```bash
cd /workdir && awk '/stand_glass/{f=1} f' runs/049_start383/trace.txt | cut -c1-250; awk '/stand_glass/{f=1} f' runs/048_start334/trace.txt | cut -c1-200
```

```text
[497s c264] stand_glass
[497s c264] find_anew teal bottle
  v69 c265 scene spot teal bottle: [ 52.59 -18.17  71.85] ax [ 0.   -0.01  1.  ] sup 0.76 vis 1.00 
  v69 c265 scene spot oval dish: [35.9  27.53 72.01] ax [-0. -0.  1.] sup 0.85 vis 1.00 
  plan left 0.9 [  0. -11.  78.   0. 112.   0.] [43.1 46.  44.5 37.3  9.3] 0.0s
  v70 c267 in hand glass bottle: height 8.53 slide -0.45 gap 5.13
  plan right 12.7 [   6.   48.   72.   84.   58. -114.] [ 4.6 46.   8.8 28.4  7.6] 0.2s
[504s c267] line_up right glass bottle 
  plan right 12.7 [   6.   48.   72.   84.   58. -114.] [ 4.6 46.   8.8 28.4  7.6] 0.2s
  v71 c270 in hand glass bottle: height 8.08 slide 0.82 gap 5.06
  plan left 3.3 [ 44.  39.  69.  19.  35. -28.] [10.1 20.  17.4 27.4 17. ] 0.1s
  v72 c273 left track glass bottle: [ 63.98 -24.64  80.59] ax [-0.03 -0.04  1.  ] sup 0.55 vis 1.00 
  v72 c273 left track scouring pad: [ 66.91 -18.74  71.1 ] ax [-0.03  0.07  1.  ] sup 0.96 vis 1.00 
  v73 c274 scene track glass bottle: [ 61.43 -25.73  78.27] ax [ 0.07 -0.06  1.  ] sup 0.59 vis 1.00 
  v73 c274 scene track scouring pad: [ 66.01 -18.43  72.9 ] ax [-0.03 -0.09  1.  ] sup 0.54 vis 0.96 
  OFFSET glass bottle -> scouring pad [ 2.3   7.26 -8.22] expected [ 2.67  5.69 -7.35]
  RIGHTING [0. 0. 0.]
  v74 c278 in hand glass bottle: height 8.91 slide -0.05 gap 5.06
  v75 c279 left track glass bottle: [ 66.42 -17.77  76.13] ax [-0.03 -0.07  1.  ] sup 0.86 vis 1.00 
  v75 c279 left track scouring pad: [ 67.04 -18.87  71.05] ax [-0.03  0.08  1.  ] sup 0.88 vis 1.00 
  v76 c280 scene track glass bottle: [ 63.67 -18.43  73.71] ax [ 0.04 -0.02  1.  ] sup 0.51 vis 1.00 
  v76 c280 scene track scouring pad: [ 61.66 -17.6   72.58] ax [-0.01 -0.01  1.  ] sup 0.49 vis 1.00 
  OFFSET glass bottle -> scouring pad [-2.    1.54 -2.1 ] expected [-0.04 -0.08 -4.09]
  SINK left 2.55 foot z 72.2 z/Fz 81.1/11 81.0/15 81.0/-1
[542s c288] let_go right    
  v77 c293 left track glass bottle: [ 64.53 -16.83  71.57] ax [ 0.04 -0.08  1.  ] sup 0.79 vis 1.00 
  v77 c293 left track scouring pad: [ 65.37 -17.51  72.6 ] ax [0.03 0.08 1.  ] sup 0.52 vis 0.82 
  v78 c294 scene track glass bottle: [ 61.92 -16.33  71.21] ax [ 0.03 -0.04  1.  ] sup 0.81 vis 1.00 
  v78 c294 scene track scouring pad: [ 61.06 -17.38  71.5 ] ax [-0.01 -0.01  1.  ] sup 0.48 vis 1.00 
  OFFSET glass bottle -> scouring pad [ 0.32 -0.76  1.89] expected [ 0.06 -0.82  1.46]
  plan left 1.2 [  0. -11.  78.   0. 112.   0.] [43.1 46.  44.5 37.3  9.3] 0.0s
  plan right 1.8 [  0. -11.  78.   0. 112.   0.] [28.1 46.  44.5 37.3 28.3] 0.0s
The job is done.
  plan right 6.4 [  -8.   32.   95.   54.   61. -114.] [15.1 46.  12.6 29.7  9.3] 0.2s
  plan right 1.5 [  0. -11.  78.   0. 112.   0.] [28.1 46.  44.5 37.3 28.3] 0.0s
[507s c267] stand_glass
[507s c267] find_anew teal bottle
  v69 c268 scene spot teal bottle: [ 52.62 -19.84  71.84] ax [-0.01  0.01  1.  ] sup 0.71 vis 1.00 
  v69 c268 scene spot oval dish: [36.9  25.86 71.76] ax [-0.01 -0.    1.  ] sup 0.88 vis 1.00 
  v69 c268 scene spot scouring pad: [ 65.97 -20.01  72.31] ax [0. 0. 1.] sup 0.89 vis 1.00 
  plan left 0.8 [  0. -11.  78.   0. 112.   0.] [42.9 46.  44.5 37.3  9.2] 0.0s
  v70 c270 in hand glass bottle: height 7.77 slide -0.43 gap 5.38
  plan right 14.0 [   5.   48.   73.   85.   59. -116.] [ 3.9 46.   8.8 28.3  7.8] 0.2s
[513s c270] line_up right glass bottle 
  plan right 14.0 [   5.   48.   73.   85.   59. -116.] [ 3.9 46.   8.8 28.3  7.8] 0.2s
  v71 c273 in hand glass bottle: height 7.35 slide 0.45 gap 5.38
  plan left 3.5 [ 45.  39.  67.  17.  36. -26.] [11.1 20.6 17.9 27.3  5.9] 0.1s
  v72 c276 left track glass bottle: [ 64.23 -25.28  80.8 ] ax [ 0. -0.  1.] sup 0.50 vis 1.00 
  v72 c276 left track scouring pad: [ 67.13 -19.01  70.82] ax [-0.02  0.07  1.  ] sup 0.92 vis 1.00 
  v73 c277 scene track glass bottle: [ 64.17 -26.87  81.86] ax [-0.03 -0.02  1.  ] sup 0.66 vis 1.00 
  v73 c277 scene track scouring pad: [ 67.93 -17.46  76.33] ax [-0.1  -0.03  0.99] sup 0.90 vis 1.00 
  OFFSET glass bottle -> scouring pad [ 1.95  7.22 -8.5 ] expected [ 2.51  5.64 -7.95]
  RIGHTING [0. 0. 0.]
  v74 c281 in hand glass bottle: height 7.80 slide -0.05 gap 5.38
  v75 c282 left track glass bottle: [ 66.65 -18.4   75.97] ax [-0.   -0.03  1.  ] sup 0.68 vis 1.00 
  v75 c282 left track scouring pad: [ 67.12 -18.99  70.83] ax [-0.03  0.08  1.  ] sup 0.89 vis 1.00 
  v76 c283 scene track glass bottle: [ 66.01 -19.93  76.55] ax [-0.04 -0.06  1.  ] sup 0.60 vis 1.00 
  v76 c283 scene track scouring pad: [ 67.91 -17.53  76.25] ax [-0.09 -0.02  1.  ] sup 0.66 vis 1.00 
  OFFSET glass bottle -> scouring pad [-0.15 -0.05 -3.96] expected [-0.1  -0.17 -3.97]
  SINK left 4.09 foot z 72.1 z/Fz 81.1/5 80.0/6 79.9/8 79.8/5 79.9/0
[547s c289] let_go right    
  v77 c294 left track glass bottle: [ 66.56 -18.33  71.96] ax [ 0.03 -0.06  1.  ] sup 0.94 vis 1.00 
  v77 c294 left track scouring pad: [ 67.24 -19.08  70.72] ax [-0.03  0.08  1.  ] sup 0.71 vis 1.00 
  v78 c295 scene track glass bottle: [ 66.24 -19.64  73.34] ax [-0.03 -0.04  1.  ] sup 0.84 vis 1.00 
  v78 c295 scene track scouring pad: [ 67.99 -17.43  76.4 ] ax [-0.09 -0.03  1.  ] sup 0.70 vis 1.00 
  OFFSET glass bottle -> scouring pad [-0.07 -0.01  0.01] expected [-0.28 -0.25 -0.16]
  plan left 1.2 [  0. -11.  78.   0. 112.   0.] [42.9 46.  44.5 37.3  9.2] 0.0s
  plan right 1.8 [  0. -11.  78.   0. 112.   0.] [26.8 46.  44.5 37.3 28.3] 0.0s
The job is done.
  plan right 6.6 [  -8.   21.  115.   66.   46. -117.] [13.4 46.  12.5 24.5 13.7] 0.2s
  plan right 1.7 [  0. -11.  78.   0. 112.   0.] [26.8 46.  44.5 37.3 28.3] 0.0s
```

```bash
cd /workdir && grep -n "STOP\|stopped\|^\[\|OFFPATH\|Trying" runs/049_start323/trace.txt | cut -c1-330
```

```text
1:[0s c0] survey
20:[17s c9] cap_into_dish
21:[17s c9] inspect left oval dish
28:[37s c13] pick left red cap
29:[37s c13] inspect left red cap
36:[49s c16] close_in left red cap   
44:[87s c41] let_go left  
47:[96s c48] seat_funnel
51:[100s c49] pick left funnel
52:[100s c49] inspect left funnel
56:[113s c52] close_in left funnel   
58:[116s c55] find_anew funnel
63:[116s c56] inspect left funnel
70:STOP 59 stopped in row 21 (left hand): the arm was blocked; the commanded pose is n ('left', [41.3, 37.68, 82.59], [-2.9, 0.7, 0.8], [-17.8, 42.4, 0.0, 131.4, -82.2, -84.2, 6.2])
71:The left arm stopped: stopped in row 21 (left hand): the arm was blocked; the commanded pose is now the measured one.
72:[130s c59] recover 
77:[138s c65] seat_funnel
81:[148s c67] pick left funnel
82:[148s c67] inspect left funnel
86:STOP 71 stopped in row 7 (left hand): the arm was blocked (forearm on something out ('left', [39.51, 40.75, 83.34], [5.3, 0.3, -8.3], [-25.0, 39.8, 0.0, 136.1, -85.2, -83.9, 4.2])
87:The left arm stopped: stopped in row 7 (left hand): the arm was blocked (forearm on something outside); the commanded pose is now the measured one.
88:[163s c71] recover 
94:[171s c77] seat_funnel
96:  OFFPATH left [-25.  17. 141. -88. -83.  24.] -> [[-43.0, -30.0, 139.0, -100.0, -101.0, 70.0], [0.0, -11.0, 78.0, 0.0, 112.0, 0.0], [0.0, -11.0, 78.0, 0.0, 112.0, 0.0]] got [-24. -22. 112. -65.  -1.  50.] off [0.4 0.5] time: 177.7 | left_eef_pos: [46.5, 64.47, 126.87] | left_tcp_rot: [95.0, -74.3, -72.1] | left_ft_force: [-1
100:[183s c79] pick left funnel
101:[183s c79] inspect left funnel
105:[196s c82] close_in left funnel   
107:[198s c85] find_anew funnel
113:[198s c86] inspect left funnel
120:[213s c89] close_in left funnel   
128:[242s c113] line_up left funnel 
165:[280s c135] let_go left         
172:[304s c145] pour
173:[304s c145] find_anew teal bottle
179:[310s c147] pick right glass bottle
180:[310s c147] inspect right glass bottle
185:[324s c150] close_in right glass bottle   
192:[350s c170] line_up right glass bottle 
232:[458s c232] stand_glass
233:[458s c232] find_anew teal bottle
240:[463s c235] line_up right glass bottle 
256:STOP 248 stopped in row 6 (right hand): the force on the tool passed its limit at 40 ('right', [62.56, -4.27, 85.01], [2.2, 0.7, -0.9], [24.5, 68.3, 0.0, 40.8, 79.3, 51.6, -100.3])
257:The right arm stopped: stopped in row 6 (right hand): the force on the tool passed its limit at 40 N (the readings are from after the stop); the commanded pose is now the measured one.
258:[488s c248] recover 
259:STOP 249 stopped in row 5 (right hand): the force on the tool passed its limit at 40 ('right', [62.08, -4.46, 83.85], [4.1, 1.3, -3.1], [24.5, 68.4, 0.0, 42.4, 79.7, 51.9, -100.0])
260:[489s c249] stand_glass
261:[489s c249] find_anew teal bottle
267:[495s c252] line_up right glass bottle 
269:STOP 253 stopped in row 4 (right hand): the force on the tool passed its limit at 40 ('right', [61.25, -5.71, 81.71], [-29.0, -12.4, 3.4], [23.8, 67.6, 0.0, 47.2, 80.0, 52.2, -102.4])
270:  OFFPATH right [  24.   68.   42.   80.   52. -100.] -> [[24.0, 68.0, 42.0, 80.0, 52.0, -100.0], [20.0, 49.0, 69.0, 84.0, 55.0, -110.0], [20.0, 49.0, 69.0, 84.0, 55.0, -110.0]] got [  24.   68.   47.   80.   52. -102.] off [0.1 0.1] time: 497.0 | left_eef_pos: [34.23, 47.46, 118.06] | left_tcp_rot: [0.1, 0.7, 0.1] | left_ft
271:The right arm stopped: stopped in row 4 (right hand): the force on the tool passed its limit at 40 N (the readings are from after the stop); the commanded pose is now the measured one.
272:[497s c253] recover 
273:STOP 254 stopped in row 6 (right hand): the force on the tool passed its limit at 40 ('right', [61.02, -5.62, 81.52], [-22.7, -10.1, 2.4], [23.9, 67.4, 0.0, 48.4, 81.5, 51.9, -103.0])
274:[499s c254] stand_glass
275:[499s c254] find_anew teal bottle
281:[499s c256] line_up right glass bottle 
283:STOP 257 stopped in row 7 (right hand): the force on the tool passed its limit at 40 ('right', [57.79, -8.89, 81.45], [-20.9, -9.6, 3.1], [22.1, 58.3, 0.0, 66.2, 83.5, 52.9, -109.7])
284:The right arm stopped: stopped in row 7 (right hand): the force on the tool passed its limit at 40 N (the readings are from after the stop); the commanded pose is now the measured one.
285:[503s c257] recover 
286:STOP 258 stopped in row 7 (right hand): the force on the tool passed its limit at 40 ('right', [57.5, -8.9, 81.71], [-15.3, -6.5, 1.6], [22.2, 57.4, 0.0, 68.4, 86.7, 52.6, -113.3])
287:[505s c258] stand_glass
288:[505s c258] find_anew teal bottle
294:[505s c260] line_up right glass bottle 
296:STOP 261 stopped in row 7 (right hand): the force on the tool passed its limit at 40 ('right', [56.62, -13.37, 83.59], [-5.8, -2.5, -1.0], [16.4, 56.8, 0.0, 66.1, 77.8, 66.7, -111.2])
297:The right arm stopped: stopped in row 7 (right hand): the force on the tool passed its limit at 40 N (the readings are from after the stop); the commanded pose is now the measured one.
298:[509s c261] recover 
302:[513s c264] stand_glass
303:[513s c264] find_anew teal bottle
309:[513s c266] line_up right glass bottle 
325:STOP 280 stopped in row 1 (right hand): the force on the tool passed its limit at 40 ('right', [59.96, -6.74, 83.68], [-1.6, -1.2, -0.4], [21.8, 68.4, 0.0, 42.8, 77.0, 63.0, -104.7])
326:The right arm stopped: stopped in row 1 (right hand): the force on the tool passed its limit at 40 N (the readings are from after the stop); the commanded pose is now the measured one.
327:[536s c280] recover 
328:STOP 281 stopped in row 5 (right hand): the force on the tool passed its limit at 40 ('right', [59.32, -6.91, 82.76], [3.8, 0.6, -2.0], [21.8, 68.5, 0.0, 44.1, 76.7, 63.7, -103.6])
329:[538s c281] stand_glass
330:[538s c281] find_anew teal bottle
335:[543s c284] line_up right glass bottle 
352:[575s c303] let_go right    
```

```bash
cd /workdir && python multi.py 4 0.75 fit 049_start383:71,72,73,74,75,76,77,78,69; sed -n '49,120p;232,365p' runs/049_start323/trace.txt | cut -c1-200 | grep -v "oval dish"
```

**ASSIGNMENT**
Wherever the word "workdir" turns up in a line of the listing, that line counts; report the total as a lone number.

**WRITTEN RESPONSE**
3